I am coming up with that question as I simply cannot satisfy myself with the frustrating fear that it might not be possible to show that a Hamiltonian corresponding to a particle in a box with periodic boundary conditions has pure-point spectrum and that most of its eigenvalues have finite-dimensional eigenspaces.

Particle confined in a box with periodic boundary conditions

So let us be clear about the setup of the problem. Suppose we have a particle which is confined to a box which is subject to periodic boundary conditions. Inside the box, we have a potential which also satisfies the periodic boundary conditions.

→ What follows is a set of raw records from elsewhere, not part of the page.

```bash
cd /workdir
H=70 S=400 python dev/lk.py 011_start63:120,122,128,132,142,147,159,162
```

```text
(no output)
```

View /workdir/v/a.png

So we simply have a single-particle Hamiltonian $$ H = \frac{\mathbf p^2}{2 m} + V(\mathbf r) ,$$ where $V(\mathbf r)$ as above mentioned satisfies the periodic boundary conditions and where we are lurking for a solution $\psi(\mathbf r)$ which also satisfies the periodic boundary conditions.

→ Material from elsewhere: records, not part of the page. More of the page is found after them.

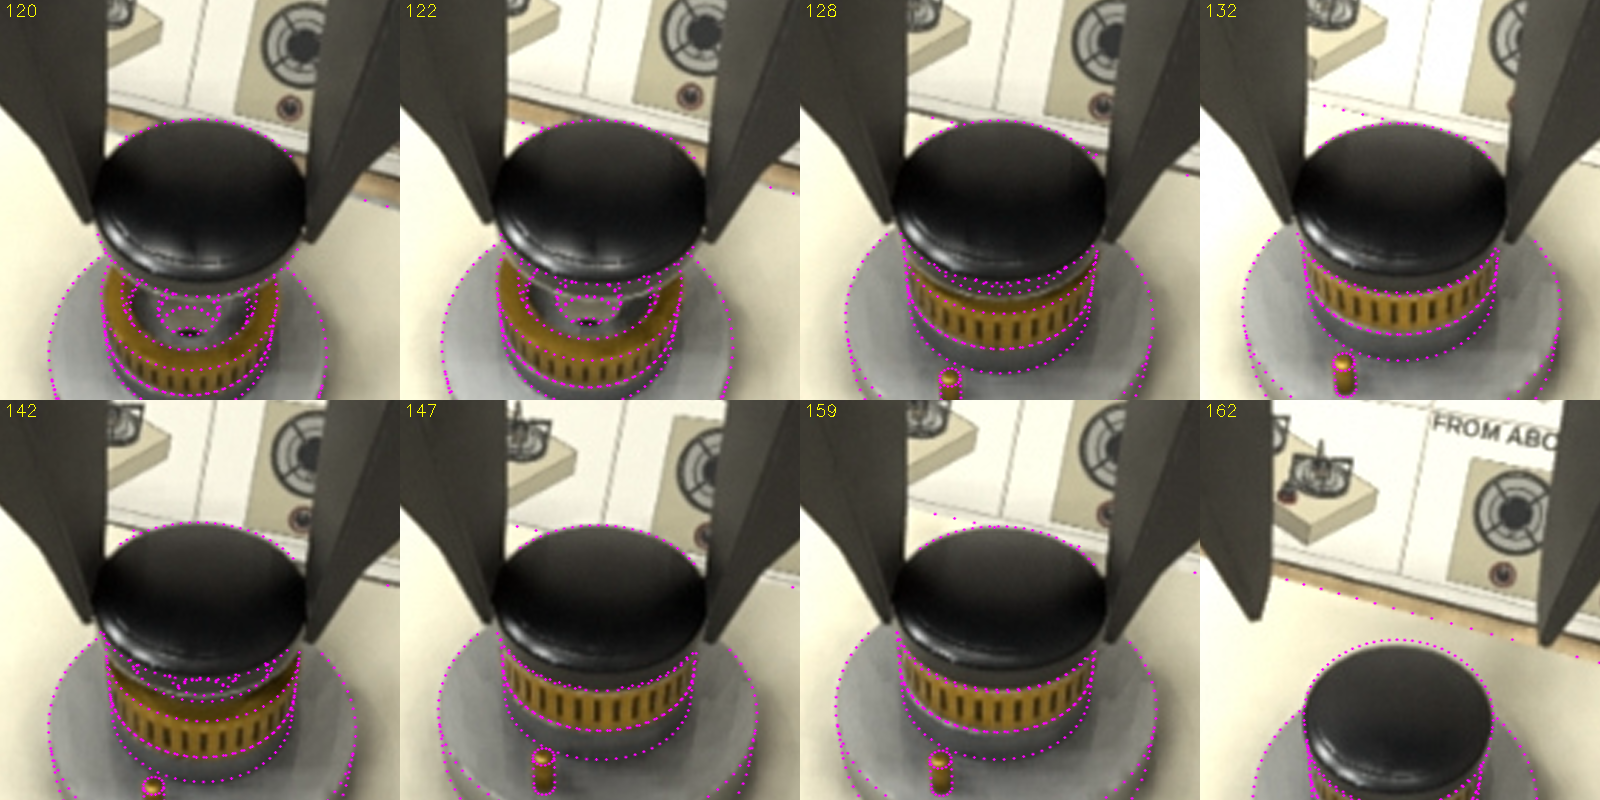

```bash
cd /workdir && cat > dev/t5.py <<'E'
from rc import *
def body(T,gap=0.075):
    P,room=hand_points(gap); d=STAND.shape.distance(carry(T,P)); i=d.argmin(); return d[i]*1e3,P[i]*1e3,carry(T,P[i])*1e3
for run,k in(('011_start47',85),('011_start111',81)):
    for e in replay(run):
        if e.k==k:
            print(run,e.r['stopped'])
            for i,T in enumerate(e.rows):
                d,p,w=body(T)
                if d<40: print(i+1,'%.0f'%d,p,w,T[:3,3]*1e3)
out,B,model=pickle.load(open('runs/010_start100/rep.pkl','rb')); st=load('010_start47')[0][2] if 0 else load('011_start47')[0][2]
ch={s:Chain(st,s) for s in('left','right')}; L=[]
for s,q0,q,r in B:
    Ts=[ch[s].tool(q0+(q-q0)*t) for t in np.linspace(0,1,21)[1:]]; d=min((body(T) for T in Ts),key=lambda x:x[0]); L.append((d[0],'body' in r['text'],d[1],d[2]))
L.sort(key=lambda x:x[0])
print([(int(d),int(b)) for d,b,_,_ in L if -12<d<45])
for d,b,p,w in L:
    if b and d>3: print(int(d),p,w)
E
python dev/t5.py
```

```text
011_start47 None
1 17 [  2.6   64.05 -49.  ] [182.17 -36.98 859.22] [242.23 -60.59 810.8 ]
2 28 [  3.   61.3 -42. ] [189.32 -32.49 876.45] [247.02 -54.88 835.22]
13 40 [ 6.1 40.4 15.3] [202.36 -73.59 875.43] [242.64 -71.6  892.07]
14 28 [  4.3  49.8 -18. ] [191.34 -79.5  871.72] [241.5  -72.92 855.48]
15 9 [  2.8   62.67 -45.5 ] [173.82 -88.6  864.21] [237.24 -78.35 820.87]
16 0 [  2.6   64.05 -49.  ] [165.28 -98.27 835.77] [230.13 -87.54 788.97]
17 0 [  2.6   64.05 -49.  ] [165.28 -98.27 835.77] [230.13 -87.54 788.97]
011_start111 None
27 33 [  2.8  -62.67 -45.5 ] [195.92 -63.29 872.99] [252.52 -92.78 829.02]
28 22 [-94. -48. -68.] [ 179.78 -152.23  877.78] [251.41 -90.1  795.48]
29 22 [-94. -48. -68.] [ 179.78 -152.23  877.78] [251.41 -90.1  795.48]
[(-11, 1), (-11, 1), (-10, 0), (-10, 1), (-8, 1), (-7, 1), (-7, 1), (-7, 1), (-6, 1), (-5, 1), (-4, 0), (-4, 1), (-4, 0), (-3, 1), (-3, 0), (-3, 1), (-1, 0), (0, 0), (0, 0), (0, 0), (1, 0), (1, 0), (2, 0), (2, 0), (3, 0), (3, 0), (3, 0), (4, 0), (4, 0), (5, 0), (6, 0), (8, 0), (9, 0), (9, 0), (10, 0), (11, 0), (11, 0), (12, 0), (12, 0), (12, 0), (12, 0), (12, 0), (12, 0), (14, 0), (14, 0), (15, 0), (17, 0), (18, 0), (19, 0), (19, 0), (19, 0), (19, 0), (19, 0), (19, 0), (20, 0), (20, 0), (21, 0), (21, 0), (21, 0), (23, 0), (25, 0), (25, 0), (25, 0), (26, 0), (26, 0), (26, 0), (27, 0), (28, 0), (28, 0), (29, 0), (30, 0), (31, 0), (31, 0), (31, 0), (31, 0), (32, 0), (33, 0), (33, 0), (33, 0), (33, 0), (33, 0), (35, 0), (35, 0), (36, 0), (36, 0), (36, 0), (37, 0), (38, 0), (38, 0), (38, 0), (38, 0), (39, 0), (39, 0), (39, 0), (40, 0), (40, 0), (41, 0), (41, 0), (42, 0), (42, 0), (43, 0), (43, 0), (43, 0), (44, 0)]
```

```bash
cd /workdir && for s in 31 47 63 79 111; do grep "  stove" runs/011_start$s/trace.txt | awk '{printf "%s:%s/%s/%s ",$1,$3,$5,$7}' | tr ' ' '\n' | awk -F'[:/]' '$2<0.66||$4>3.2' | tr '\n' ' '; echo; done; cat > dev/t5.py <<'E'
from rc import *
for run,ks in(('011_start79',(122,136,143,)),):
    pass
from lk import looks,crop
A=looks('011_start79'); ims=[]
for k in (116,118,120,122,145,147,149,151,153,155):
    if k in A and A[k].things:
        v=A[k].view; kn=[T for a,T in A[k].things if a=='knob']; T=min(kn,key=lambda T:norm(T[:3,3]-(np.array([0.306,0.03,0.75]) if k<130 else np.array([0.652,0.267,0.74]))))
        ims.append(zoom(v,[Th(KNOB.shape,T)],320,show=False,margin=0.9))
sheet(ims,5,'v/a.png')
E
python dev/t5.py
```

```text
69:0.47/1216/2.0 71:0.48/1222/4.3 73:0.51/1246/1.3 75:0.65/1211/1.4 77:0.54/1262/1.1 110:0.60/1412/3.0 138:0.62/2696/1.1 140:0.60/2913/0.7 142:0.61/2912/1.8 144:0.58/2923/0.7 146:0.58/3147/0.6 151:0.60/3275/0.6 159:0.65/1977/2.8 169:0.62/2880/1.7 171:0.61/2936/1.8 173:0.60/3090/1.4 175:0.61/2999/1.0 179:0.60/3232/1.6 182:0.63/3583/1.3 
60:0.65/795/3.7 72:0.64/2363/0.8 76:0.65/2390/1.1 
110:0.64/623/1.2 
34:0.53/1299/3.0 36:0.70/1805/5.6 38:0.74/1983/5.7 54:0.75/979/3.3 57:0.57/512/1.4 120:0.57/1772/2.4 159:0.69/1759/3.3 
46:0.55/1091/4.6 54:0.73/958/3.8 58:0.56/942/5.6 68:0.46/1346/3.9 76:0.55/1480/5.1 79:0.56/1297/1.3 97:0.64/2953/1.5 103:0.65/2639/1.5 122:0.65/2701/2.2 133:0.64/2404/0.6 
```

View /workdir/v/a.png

Clearly, we all know the standard example of a rectangular box containing a free particle (no potential). We all know the solutions and due to the boundary conditions can convince ourselves that the spectrum of the Hamiltonian $\sigma(H)$ is indeed pure-pont spectrum. Taking a look at a particular eigenvalue $E \in \sigma(H)$, we will also quickly notice that the corresponding eigenspace $\mathcal H_E$ is finite-dimensional.

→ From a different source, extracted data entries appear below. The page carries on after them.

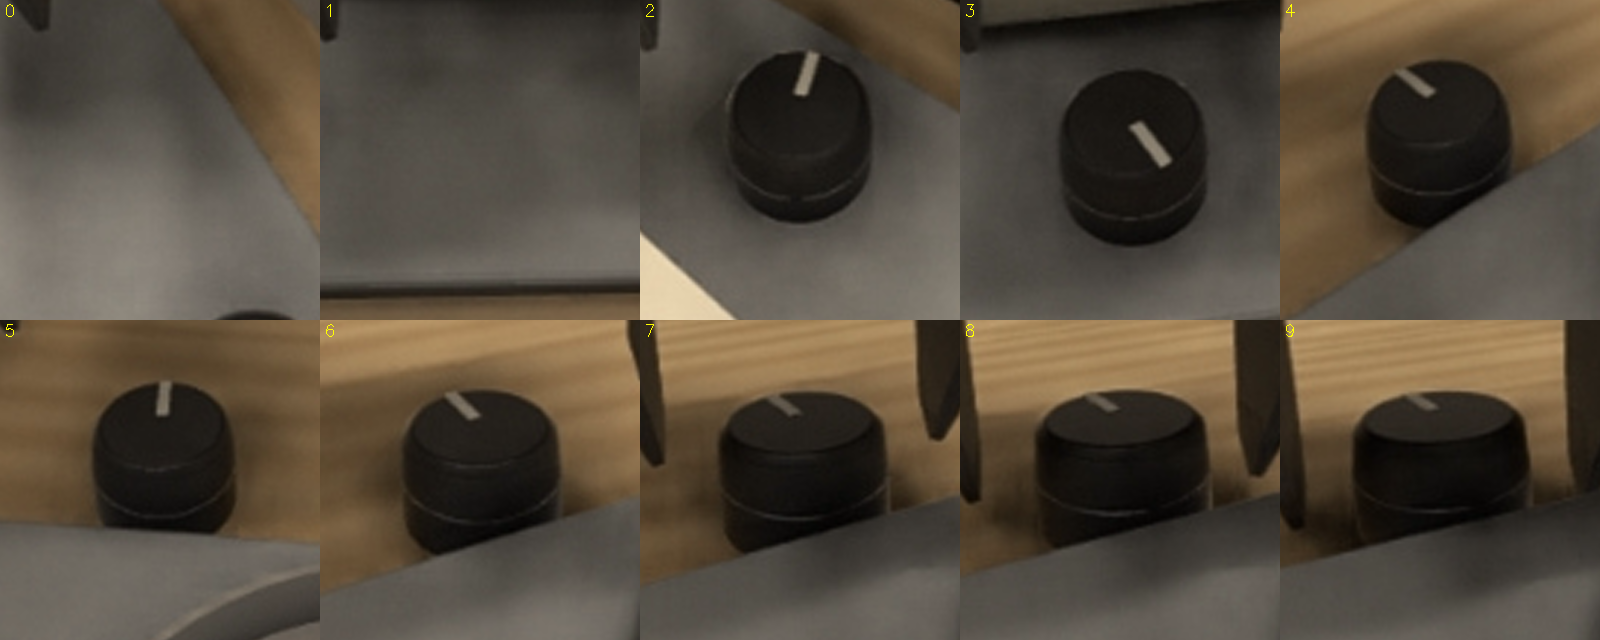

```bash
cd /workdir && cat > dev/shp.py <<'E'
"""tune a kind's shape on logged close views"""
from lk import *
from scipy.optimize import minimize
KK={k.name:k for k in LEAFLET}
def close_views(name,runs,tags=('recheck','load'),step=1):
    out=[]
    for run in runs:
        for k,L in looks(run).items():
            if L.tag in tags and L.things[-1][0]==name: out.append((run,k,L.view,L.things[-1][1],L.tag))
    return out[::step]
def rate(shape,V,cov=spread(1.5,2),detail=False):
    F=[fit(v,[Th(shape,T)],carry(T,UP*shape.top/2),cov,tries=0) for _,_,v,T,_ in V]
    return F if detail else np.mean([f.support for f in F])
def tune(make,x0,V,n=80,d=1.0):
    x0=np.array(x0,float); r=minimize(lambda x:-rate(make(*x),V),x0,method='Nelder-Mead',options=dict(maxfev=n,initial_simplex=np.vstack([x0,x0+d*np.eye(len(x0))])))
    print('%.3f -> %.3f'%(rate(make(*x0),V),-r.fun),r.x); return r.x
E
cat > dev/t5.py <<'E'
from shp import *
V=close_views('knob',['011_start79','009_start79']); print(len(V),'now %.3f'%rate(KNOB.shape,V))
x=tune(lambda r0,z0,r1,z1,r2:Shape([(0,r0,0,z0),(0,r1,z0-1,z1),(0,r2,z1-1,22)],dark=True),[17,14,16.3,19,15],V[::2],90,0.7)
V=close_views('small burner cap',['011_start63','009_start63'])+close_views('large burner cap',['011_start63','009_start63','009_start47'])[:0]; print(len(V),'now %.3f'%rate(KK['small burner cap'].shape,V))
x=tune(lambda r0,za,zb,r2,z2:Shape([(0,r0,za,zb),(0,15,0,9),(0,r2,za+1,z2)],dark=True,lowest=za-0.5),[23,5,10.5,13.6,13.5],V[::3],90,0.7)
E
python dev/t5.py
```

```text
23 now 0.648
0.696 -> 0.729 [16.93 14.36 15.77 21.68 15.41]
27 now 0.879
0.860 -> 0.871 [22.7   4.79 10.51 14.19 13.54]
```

This all seems to be perfectly intuitive. Now, however, what happens when allowing for an arbitrary but bounded potential $V(\mathbf r)$?

Intuition proposes that nothing should have changed with respect to the pure-point nature of the spectrum $\sigma(H)$ and the corresponding dimensionality of the eigenspaces $\mathcal H_E$.

Yet it remains to be proven, if it indeed is the case, which I am not sure of.

Thoughts so far:

I am aware of a Theorem for self-adjoint, bounded, compact operators which looks pretty much like what one would like to end up with as a result.

(Spectral theorem for compact operators). Suppose the operator $K$ is self-adjoint and compact. Then the spectrum of $K$ consists of an at most countable number of eigenvalues which can only cluster at $0$. Moreover, the eigenspace to each nonzero eigenvalue is finite dimensional [...]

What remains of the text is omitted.